|Flatworm in Hawaiʻi can act as a paratenic host of rat lungworm. |
Photo credit: Shinji Sugiura CC4
While many people know that rat lungworm disease can be spread to humans by slugs and snails, new research shows those creatures are not the only ones that have been transmitting the illness.
Researchers from the University of Hawaiʻi at Mānoa and the University of London, UK, combed through nearly 140 scientific studies published between 1962–2022 and found 32 species of freshwater prawns/shrimp, crayfish, crabs, flatworms, fish, sea snakes, frogs, toads, lizards, centipedes, cattle, pigs and snails can act as carriers of the rat lungworm parasite (Angiostrongylus cantonensis). Of these, at least 13 species of prawns/shrimp, crabs, flatworms, fish, frogs, toads, lizards and centipedes have been associated with causing rat lungworm disease in humans.
Robert Cowie, senior author on the study and faculty member in UH Mānoa’s School of Ocean and Earth Science and Technology (SOEST), supervised Helena Turck, first author and graduate student at the University of London, UK, who did this study as her master’s degree thesis research, remotely during the pandemic. Professor Mark Fox of the Royal Veterinary College also collaborated on the study.

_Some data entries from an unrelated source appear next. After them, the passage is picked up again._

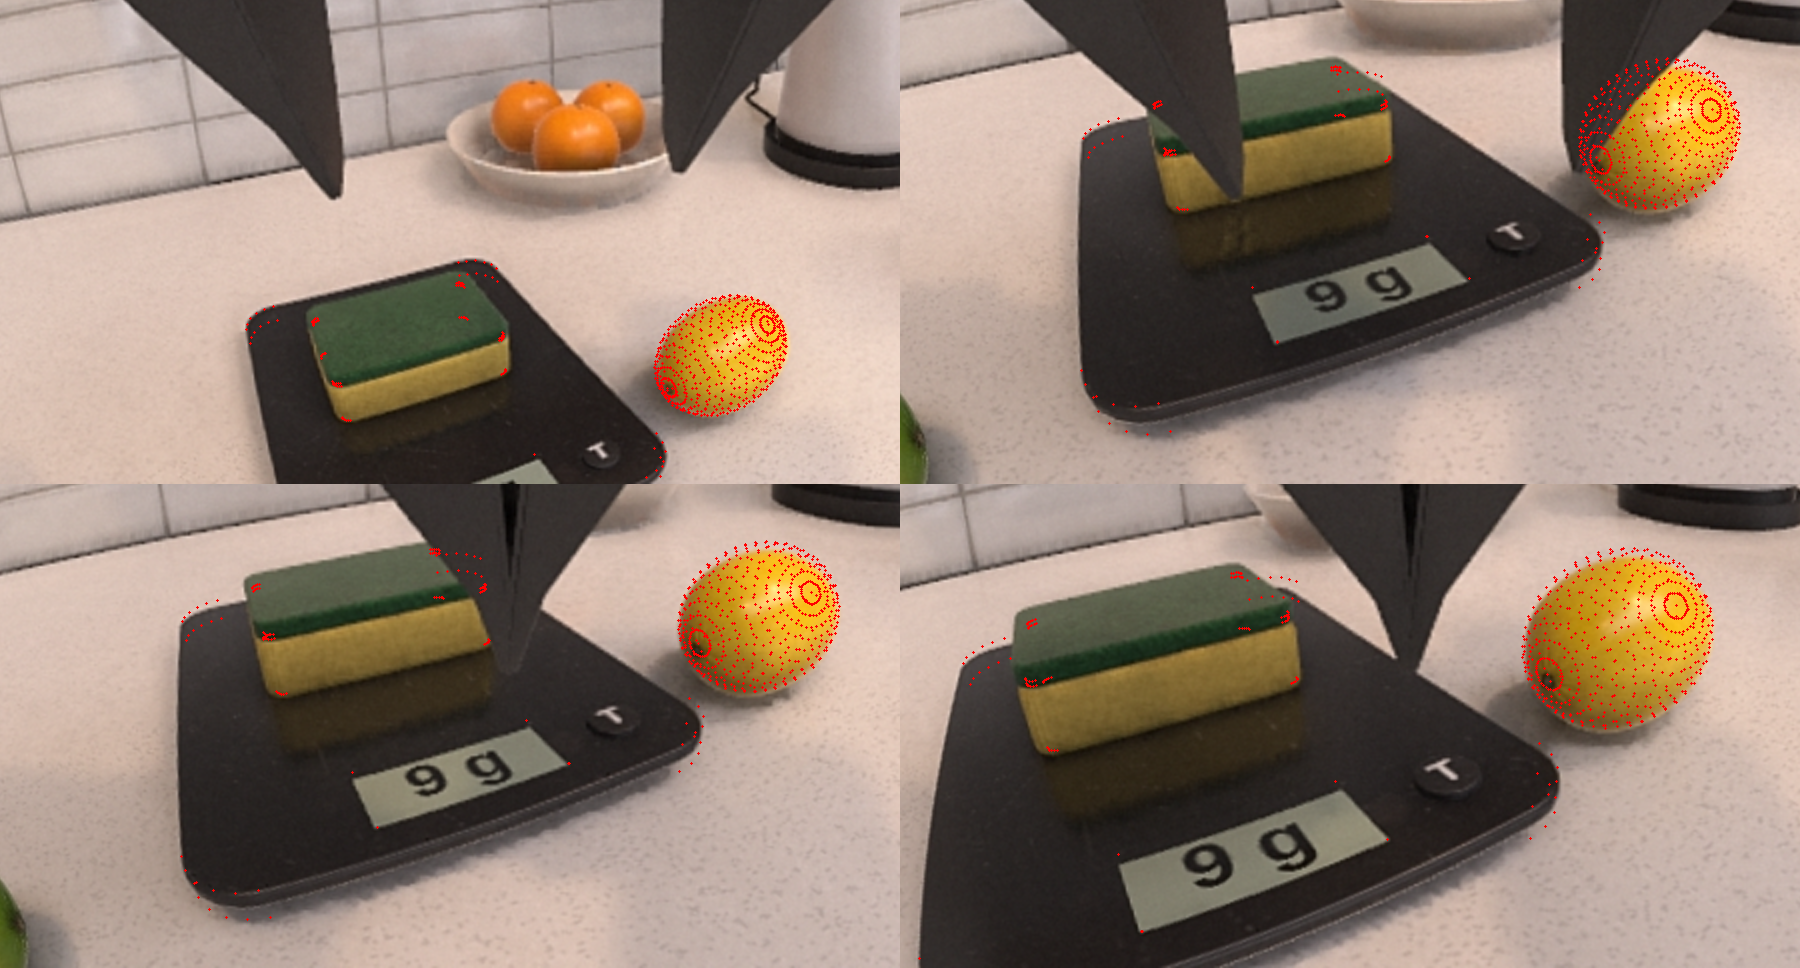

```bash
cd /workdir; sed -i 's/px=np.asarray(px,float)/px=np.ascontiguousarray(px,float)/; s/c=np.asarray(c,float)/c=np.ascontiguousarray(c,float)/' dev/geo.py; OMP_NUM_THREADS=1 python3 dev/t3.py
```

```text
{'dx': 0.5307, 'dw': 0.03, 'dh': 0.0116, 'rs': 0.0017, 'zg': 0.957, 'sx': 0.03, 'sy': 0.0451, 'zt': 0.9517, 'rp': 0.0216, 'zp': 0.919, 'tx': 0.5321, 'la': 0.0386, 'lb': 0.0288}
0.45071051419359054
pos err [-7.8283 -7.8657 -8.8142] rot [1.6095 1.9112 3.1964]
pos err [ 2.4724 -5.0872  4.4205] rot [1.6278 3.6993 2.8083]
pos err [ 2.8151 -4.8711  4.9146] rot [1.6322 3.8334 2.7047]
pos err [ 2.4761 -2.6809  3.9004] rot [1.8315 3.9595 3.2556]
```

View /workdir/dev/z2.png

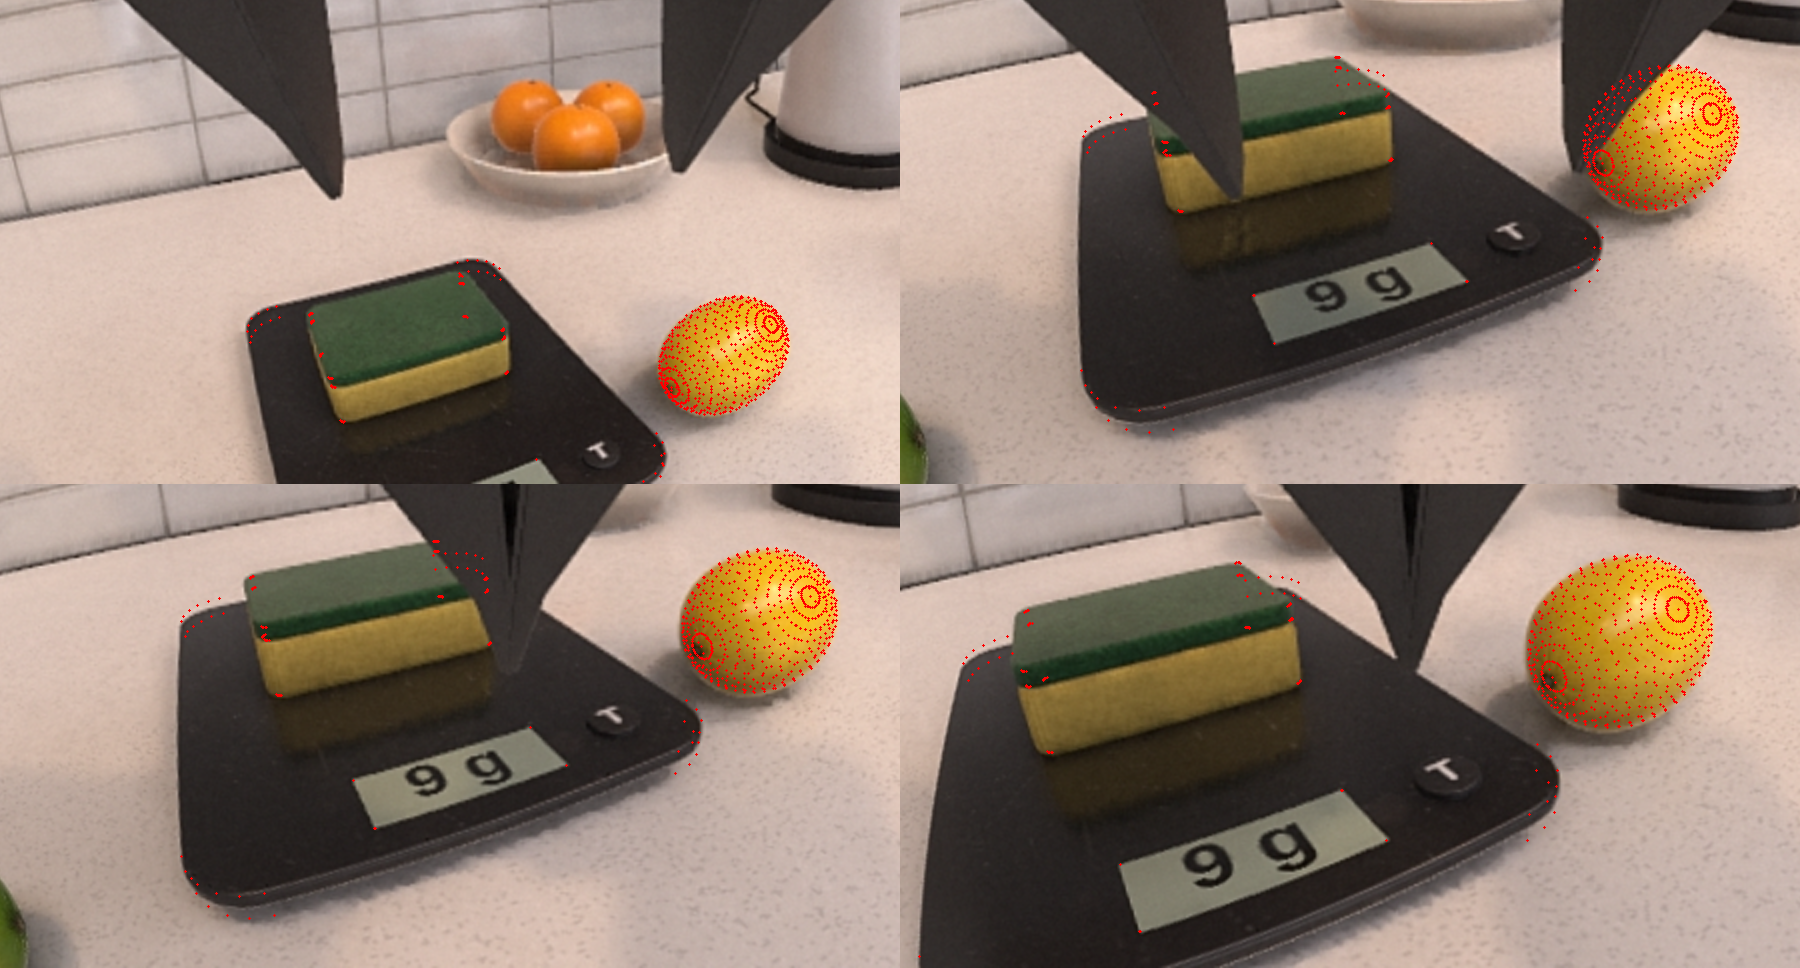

Cowie explained that the rat lungworm has a complex life cycle that involves slugs and snails as so-called “intermediate” hosts and rats as “definitive” hosts in which the worms reach maturity and reproduce. Rats become infected when they eat an infected snail or slug. People also become infected when they eat an infected snail or slug, and this can lead to serious illness and occasionally death.
Humans, accidental hosts
“But people can also get infected if they eat so-called paratenic hosts, which are also known as carrier hosts,” said Cowie, who is a research professor in SOEST’s Pacific Biosciences Research Center. “These are animals that become infected by eating infected snails or slugs, but in which the worms cannot develop to maturity as they do in a rat. However, in such hosts the worms become dormant, but still infective. And if one of these hosts, or part of one, is then eaten raw by a person—an accidental host—development can continue, but only up to a point.”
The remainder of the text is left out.